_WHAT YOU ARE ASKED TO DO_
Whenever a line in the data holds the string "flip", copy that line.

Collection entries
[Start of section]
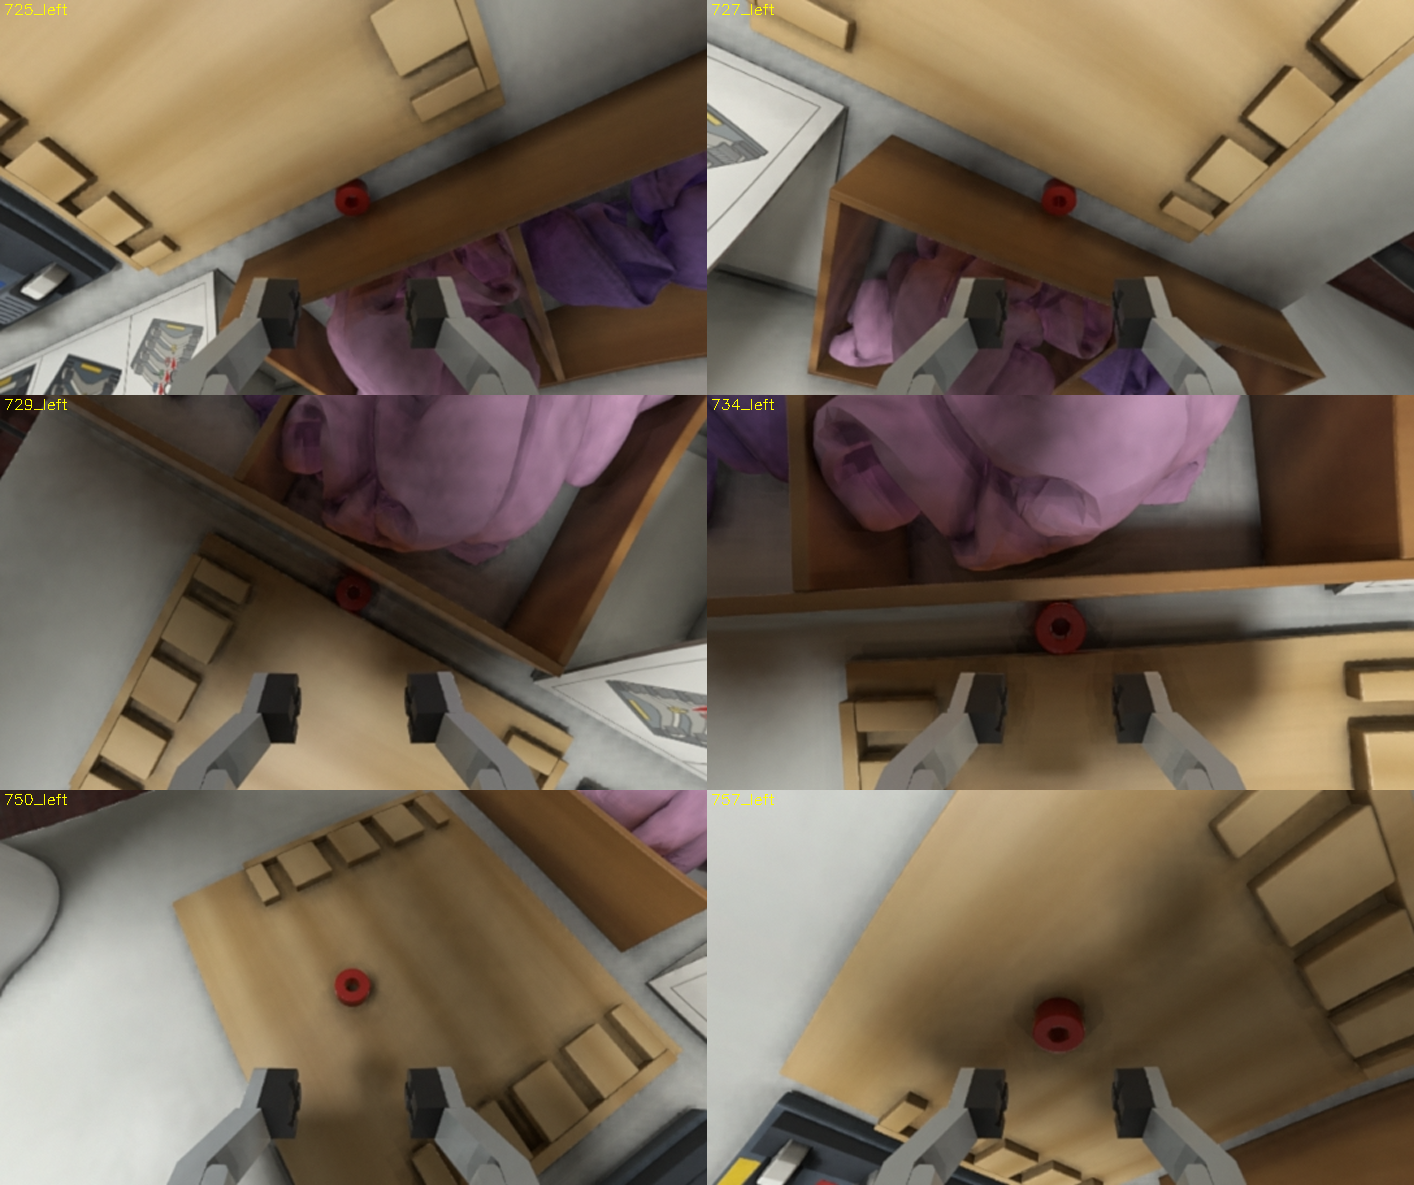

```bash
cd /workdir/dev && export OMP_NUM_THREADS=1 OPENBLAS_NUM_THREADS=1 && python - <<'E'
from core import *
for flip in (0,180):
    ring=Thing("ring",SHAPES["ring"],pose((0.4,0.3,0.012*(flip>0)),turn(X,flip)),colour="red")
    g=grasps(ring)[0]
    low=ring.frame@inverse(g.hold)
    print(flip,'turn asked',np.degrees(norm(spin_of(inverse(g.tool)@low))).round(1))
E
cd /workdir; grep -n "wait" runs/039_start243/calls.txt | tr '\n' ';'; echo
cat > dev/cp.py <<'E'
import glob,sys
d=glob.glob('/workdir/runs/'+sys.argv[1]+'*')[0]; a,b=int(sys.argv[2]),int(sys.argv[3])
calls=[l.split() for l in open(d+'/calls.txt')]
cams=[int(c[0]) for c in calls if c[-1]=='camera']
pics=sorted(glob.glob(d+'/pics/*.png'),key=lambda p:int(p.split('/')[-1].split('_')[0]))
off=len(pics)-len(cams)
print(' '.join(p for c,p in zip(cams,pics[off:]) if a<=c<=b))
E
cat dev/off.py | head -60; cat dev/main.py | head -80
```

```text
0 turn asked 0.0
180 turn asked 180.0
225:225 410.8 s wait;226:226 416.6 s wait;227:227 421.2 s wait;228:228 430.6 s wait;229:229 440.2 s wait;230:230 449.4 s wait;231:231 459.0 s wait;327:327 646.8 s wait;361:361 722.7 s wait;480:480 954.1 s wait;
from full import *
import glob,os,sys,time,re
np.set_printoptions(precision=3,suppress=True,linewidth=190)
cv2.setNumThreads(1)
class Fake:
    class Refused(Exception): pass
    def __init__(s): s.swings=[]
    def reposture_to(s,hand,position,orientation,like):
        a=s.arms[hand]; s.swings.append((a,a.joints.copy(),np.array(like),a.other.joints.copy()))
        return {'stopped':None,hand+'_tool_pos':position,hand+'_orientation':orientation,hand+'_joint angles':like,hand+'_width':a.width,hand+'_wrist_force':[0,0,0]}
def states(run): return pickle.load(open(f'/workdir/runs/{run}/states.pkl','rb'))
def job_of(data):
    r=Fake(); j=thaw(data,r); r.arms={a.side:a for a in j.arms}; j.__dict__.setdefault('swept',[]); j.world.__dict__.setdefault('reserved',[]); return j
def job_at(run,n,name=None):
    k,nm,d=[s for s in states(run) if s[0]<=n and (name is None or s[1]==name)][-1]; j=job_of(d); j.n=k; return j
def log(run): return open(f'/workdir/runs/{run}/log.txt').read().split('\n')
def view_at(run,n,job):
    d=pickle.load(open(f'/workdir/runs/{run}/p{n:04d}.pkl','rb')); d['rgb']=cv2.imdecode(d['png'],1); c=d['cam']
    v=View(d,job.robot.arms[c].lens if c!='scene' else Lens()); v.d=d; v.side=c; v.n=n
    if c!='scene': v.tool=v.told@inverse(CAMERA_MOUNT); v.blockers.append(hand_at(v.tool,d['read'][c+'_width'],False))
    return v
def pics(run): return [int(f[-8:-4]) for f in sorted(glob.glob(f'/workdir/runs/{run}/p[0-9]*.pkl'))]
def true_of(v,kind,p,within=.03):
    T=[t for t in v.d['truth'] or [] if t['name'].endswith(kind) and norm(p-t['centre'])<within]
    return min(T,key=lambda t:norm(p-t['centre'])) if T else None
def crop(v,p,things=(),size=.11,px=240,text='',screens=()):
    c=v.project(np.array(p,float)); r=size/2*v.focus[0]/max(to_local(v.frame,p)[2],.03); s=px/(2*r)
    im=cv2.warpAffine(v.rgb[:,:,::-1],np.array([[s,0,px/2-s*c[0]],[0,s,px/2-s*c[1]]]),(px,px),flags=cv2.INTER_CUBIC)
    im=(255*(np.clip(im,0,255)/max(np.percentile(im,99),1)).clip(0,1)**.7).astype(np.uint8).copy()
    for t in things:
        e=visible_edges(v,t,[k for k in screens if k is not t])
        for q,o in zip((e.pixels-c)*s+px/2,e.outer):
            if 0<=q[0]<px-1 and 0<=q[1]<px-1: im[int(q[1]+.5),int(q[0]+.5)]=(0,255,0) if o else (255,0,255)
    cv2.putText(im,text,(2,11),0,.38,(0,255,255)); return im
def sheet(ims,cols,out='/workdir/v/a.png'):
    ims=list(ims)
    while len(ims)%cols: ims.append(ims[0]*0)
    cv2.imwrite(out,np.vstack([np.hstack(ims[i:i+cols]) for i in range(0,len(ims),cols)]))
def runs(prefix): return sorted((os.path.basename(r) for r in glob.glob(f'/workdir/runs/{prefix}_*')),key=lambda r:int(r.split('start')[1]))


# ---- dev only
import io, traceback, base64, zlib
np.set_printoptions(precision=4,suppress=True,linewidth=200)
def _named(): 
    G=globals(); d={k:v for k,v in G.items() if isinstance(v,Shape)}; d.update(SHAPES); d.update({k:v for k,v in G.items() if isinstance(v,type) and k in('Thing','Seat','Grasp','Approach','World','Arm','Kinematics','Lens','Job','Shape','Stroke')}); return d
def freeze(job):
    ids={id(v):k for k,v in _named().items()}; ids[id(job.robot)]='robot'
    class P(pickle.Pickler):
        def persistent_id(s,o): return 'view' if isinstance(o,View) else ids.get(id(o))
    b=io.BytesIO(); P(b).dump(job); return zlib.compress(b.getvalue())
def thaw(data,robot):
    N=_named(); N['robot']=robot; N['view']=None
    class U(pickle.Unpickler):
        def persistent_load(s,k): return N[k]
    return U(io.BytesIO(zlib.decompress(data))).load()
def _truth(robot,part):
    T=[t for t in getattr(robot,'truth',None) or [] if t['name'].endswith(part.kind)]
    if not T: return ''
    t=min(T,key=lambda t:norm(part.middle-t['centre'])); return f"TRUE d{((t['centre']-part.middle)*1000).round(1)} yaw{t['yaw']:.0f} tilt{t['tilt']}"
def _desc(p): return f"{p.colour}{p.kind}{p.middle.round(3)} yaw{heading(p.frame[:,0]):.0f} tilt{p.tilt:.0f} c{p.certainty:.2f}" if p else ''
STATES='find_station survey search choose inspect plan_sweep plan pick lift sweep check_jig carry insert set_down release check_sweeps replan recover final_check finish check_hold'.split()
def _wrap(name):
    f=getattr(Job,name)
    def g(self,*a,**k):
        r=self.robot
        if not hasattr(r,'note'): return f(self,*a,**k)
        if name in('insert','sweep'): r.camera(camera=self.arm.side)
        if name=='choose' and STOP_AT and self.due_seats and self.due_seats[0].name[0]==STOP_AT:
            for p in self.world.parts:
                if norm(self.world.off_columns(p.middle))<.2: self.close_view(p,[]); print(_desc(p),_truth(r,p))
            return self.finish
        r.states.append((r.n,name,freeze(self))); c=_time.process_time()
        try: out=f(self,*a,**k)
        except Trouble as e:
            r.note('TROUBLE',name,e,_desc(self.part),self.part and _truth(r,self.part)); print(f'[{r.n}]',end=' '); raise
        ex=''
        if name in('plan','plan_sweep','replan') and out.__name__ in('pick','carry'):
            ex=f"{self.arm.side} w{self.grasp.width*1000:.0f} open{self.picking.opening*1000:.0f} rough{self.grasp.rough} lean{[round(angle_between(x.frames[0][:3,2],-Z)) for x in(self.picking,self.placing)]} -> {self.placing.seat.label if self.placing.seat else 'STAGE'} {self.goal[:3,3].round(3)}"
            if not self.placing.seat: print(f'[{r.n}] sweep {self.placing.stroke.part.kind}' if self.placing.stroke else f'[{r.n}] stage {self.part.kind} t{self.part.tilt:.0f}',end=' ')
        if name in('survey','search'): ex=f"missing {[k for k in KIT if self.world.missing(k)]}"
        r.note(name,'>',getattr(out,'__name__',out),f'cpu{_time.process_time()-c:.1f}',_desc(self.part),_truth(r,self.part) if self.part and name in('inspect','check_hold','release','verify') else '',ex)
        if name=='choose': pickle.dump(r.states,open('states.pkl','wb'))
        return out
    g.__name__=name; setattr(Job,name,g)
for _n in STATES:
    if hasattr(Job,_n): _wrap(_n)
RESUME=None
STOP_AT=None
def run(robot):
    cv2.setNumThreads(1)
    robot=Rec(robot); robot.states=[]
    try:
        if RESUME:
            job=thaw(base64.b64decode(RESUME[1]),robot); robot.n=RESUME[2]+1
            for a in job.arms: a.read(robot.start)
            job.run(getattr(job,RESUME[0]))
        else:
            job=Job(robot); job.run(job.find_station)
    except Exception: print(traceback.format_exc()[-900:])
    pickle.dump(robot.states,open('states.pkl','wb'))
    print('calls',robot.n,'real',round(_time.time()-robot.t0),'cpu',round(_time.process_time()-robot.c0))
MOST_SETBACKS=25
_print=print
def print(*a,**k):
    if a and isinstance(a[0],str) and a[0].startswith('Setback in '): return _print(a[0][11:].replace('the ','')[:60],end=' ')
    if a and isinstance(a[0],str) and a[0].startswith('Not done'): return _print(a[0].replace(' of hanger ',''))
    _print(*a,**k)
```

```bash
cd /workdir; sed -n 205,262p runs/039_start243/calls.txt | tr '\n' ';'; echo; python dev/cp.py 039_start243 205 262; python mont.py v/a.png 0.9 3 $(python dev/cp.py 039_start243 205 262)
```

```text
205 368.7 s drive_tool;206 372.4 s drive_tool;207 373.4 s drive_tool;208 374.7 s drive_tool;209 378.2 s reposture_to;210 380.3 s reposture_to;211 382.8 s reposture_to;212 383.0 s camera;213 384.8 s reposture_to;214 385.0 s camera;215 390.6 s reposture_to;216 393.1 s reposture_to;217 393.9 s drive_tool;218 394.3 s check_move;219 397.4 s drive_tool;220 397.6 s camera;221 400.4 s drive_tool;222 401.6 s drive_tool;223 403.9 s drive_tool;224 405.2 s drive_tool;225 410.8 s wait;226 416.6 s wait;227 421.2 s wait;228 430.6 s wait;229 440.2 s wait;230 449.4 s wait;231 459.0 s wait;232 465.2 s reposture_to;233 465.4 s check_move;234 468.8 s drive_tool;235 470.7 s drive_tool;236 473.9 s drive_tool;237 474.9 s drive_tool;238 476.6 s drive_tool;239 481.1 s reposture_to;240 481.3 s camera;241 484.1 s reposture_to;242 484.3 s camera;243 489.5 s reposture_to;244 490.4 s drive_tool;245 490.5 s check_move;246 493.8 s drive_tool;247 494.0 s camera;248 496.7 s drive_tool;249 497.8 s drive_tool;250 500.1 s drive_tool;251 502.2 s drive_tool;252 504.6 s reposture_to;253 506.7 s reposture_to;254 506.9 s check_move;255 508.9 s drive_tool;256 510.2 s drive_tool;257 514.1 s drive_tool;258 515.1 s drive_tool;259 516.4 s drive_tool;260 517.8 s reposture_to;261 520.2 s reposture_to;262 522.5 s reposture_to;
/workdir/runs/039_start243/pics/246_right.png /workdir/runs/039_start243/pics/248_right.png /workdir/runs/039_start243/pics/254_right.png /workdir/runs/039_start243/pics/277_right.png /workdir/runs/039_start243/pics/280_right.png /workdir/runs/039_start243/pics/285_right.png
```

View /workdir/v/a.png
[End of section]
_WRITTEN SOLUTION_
for flip in (0,180):
    ring=Thing("ring",SHAPES["ring"],pose((0.4,0.3,0.012*(flip>0)),turn(X,flip)),colour="red")
    print(flip,'turn asked',np.degrees(norm(spin_of(inverse(g.tool)@low))).round(1))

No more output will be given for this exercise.